Note the following important points:
  1. To implement a post retirement 403(b) plan, it is vital to have legal counsel check state and local law, as well as union negotiated agreements. Union agreements may need to be renegotiated to accommodate the payment of employer contributions in lieu of already earned unused sick leave or vacation pay. Also, contributions must cease in the month the recipient of those contributions dies - no continued payments can be made to beneficiaries should death occur before all of the promised contributions have been made.
  2. Because there may be certain retiring employees who have earned limited unused sick leave, vacation, or severance pay, the plan could be structured to permit those limited amounts to be paid as compensation. For example, the plan could specify that "all employees who have accumulated more than $10,000 in unused sick leave or vacation pay will receive those amounts as post retirement contributions to a 403(b) plan over a period of five years commencing in the first calendar year following the calendar year of retirement; all others will receive those amounts as compensation in the final year of service". As long as no individual is given a choice to elect cash instead of the employer contribution, the employer's decision to establish specific criteria for cash payments should satisfy the requirements.
  3. When establishing the employer post retirement contributions, the written plan must include the optional feature of employer post retirement contributions.

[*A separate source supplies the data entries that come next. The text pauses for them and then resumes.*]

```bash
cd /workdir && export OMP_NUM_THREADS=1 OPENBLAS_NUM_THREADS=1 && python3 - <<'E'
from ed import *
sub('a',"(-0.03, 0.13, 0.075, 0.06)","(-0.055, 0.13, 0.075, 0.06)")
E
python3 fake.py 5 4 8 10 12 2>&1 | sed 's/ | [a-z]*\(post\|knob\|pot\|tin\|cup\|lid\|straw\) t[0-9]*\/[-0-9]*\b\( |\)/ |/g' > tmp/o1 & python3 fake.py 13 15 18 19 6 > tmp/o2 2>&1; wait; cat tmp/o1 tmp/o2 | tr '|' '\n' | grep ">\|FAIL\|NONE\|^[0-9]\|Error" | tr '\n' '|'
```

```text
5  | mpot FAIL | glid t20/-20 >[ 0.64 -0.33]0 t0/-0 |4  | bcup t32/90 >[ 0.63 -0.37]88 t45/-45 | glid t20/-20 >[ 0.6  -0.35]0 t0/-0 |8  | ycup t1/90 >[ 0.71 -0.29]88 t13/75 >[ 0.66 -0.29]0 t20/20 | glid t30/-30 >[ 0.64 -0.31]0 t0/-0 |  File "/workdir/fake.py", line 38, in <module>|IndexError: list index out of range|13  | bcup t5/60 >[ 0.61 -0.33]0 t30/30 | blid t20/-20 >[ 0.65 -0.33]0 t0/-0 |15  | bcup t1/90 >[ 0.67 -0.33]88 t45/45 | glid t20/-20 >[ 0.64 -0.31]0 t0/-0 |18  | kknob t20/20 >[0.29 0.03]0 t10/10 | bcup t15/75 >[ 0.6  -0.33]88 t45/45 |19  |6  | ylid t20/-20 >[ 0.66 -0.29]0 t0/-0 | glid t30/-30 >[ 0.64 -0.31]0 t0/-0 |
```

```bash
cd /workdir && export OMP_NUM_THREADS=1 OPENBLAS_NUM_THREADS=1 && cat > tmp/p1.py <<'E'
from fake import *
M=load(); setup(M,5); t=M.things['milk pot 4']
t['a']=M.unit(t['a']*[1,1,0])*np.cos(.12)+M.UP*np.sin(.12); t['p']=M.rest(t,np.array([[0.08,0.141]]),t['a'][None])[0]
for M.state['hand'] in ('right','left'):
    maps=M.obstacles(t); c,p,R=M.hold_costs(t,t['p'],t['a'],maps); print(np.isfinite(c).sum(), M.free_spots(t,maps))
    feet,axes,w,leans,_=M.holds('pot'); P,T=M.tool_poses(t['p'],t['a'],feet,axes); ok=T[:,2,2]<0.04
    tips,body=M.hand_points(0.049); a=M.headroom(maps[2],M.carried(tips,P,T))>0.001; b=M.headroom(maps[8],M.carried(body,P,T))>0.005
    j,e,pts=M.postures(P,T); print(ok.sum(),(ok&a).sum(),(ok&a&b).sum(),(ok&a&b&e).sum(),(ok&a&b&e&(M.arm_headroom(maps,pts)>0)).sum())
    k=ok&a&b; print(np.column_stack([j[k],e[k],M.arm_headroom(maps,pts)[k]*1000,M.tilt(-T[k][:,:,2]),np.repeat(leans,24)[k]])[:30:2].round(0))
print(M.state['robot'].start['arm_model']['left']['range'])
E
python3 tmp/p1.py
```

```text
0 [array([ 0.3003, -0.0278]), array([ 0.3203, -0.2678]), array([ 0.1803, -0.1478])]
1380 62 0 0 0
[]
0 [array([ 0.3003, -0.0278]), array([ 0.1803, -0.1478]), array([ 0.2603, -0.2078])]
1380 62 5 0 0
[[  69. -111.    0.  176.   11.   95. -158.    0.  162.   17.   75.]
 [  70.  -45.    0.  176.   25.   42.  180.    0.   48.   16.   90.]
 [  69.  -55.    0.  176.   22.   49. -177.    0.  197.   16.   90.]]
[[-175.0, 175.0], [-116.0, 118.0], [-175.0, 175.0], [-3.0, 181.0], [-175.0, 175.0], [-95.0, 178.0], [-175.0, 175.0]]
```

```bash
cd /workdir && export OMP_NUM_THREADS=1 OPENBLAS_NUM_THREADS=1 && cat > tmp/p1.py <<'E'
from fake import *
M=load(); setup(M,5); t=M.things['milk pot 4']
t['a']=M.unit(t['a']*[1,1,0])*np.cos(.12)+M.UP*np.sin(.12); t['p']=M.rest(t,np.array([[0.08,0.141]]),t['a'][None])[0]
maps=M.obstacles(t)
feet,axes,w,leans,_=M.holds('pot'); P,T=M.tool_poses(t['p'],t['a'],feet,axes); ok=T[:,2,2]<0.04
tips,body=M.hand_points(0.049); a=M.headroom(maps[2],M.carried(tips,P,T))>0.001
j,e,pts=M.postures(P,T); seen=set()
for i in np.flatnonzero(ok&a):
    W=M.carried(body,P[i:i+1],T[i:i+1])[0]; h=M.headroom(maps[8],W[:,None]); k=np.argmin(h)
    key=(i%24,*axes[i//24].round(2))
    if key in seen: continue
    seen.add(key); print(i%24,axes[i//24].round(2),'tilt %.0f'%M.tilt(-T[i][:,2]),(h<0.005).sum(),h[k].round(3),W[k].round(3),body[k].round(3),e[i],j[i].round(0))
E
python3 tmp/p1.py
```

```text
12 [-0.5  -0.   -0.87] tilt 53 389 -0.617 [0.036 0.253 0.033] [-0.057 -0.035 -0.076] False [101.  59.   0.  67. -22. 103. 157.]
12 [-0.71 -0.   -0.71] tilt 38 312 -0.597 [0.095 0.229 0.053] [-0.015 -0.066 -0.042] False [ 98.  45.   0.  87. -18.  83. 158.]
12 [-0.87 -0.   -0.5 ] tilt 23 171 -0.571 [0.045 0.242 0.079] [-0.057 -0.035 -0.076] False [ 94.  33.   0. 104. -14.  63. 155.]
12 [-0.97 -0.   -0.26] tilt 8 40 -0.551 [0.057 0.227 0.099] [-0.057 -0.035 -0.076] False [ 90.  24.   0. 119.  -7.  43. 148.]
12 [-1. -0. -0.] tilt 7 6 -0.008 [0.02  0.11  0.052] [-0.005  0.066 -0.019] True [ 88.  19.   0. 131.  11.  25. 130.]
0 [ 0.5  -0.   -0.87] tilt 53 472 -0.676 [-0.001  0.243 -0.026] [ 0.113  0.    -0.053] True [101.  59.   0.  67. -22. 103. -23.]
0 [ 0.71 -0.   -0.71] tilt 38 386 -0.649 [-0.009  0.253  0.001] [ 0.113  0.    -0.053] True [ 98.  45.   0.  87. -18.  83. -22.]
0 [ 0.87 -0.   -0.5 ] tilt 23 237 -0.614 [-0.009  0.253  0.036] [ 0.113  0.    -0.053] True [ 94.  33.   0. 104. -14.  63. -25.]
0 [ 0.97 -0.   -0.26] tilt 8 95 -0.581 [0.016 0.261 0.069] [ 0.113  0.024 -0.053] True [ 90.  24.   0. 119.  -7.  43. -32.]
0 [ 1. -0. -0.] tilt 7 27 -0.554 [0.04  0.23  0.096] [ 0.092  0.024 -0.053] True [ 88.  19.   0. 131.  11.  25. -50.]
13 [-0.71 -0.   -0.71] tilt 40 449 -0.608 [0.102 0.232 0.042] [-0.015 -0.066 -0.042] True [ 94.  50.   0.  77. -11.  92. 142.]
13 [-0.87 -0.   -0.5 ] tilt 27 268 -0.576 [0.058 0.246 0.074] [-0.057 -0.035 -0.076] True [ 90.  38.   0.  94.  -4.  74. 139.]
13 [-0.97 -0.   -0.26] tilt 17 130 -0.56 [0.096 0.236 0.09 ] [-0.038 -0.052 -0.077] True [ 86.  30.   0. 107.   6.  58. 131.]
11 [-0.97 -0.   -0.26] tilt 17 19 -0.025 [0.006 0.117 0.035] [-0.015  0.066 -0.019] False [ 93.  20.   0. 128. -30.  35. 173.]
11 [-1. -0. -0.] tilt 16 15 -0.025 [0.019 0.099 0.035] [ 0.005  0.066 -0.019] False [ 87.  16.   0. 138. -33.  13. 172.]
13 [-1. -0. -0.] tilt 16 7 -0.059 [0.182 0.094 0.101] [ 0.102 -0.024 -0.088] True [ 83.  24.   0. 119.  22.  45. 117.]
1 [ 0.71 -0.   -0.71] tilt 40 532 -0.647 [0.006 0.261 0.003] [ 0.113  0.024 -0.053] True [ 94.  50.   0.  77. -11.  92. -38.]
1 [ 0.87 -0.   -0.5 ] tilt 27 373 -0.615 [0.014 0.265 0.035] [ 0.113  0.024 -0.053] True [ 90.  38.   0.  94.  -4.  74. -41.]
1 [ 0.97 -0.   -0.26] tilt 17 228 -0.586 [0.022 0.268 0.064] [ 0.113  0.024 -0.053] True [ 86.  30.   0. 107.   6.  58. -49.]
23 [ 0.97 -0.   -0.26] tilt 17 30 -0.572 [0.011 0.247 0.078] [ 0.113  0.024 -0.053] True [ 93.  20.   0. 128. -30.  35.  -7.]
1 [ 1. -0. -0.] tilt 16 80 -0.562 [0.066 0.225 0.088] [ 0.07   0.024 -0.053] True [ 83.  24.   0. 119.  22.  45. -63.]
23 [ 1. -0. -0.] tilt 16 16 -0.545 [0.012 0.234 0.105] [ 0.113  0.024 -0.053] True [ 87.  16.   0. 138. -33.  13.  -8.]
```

INCLUDIBLE COMPENSATION FOR 403(b) CONTRIBUTIONS

The following information recaps what is and what is not a part of includible compensation. The definition will continue to apply for years after 2001 for all contributions to a 403(b) plan. (Prior to 2002, the definition applied for purposes of the exclusion allowance only, and the definition under 415(c) was different.)

What's Included
  • Gross taxable wages paid for current income tax year or the most recent 12-month period of service that counts as a full year plus a participant's 402(g) elective deferrals and any other pre-tax contributions to an IRC 125 or IRC 457 plan.
  • Sick leave or vacation pay attributable to current year of service.
  • Salary, bonuses, and termination pay in certain circumstances.
What's NOT Included
  • Any employer contribution (vested or non-vested) to a qualified plan or 403(b) plan of employer. 414(h) pick-up contributions, which are mandatory employee pretax contributions to the state retirement system defined benefit plan.
  • Sick leave or vacation pay earned in prior years.
  • Early retirement bonus not attributable to the current year of service or which is paid over more than one year of service (i.e. considered deferred compensation). Non-taxed housing allowance for ministers or clergy.
Exceptions
  • For part-time employees, the compensation needs to equal a full 12 month period of service, and will include compensation for more than one tax year. For example: a 1/2 time employee's includible compensation = 6 months salary in prior year + 6 months salary in current year.
  • If an employee is retiring, you need to include compensation for most recent period of service equivalent to a year of service.




 

*Governmental public schools and non-ERISA non-profit organizations only.